Communication systems are also increasingly expected to be capacity efficient and heavy demands are currently required on many different types of digital communication channels. With many of these communication channels, a relatively large amount of bit errors may occur because of the noted physical blockage in a relatively short period of time within a sequence of transmitted bits. Errors occurring in this manner are generally referred to as burst errors, and thus, such communication channels, particularly mobile communication channels, are typically referred to as bursty or fading channels.

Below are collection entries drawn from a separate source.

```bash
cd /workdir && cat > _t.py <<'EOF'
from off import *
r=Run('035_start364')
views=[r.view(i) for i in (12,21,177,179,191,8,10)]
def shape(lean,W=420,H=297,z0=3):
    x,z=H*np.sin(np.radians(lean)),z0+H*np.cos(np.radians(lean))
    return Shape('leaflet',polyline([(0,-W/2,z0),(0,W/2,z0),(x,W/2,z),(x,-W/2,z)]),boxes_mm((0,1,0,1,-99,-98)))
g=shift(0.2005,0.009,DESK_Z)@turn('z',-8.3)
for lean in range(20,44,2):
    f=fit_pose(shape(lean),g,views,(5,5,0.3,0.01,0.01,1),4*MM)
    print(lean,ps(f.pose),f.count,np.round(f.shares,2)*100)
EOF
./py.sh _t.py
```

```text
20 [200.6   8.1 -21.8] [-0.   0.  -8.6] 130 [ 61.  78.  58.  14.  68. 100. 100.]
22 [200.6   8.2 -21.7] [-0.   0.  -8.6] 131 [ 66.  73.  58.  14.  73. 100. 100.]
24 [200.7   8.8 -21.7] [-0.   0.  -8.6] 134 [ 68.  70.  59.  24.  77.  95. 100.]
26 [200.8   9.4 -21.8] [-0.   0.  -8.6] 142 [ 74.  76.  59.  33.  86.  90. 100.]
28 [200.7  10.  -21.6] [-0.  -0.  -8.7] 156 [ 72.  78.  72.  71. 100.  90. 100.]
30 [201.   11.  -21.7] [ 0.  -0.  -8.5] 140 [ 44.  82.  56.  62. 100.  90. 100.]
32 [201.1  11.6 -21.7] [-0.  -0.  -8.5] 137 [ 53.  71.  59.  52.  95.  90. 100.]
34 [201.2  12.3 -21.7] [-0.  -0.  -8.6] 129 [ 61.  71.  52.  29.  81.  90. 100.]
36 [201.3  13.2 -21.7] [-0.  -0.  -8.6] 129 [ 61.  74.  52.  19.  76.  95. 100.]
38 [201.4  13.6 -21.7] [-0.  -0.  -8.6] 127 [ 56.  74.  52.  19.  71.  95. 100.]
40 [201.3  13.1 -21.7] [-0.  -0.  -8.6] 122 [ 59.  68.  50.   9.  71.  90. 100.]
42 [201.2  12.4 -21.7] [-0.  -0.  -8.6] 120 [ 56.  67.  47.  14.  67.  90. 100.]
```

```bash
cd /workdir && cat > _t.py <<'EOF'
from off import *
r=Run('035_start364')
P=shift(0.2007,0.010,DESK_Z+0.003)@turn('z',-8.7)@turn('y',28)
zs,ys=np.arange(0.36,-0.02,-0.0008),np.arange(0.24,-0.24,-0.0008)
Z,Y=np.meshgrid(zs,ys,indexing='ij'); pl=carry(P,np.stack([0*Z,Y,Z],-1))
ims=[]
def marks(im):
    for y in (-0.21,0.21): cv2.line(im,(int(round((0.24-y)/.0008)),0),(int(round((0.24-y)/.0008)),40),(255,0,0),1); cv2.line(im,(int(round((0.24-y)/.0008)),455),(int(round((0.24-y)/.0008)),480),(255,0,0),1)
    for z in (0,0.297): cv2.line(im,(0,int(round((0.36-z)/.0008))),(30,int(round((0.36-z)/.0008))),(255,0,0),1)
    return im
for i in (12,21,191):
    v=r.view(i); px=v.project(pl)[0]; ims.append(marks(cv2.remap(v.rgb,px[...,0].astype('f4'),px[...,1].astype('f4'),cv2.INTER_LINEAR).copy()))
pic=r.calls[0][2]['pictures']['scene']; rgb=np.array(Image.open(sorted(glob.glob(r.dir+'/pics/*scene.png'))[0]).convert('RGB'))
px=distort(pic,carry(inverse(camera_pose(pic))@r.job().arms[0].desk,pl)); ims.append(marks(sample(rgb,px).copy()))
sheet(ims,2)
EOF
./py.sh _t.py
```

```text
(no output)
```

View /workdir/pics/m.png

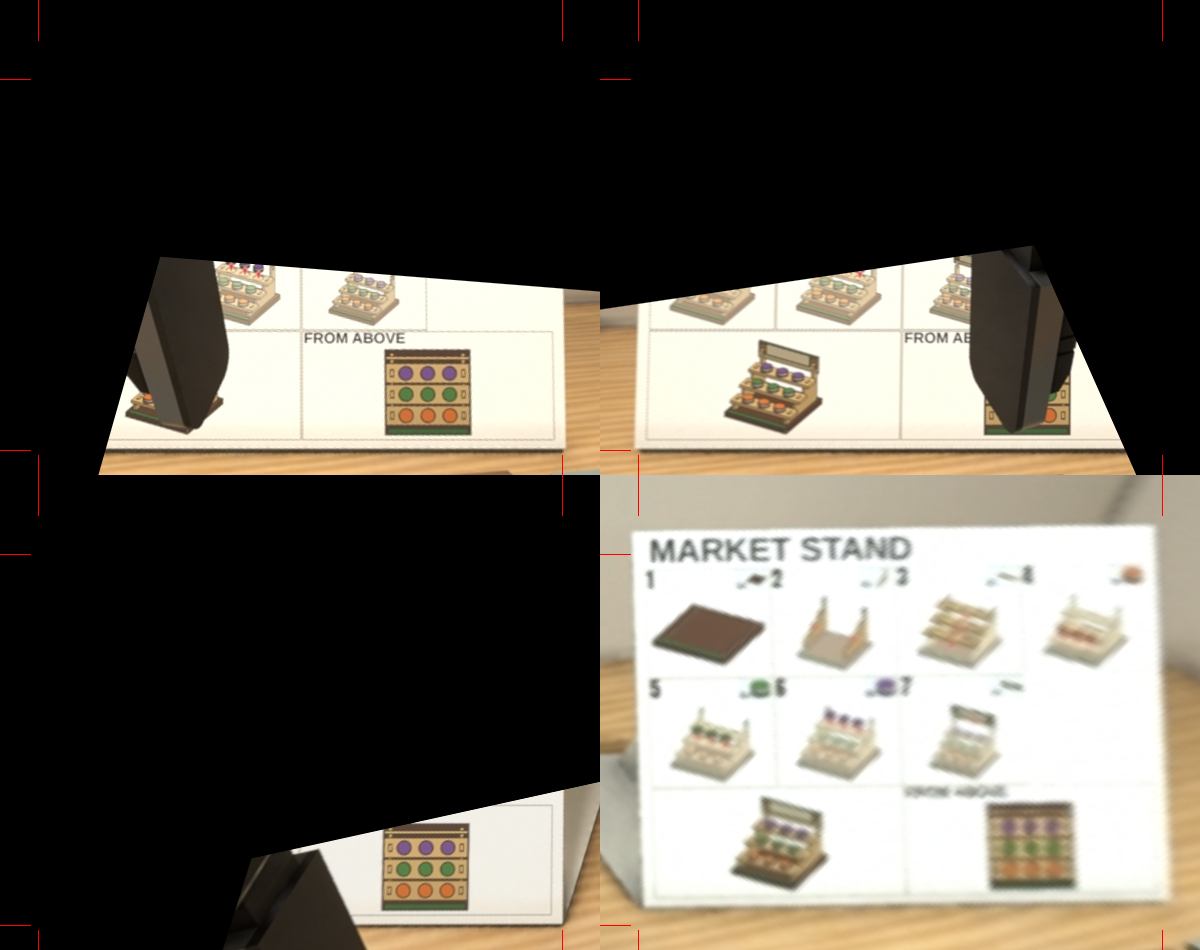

Consequently, communication systems operating in the mobile propagation environment have both time and, spacial dependencies. Conventional communication systems may thus employ coding and interleaving, as well as clear-line-of-sight link margins to combat the time and spatially vary mobile propagation environment. Although such techniques may be somewhat effective in this environment, current implementations are not very efficient in terms of the way they utilize the available power, bandwidth and receiver resources.
Traditional coding methods for communication systems operating through a bursty or fading channel often employ some form of interleaving in order to make the communication system more reliable. As is known in the art, interleaving attempts to spread the effect of burst errors in time such that the bit errors are decorrelated and separated from one another. This repositioning of error bits tends to separate the error bits so that they can be processed in conjunction with an encoding and decoding communication system. A convolutional or block decoder is able to tolerate up to some fraction of its input bits degraded or erased, known as the decoder's erasure threshold, and still provide acceptable performance, measured by bit error probability. The purpose of the conventional interleaver is thus to reduce the probability that the decoder's erasure threshold is exceeded.
Moreover, for satellite broadcast systems, it is also generally desirable to have complimentary terrestrial transmitters should the satellite transmitters fail. However, the existing communication systems which use both satellite and terrestrial transmitters, such as the European Eureka 147 System or the Global Star Cellular System, each employ a rake receiver which has its disadvantages. Specifically, in each of these systems, the satellite transmitters, as well as the terrestrial transmitters transmit the identical digital data bits using identical RF carrier signals. The rake receiver detects both RF carrier signals and synchronizes both signals to combine each into one robust signal containing the identical digital data. Such systems do provide for a more robust communication system. Although, the simple retransmission of identical digital data bits using identical RF carrier signals is not a flexible approach. In addition, rake receivers are also very complex and costly receivers. Furthermore, time division multiple access (TDMA) communication systems, using a single frequency band have been used where the identical TDMA signals are broadcast from more than one transmitter. However, in each of these systems, which are typically cellular telephone communication systems, the receiver must select a single transmitter to receive from and then hand-off between transmitters when one transmitter signal becomes degraded. Here again, this technique is not a flexible and cost effective way for dealing with burst errors because the receiver may be blocked from receiving signals from a particular transmitter and must then be reconfigured to hand-off to a new transmitter which is not blocked, thereby requiring substantially complex and expensive hardware and software. Moreover, this system also merely transmits the same data bits.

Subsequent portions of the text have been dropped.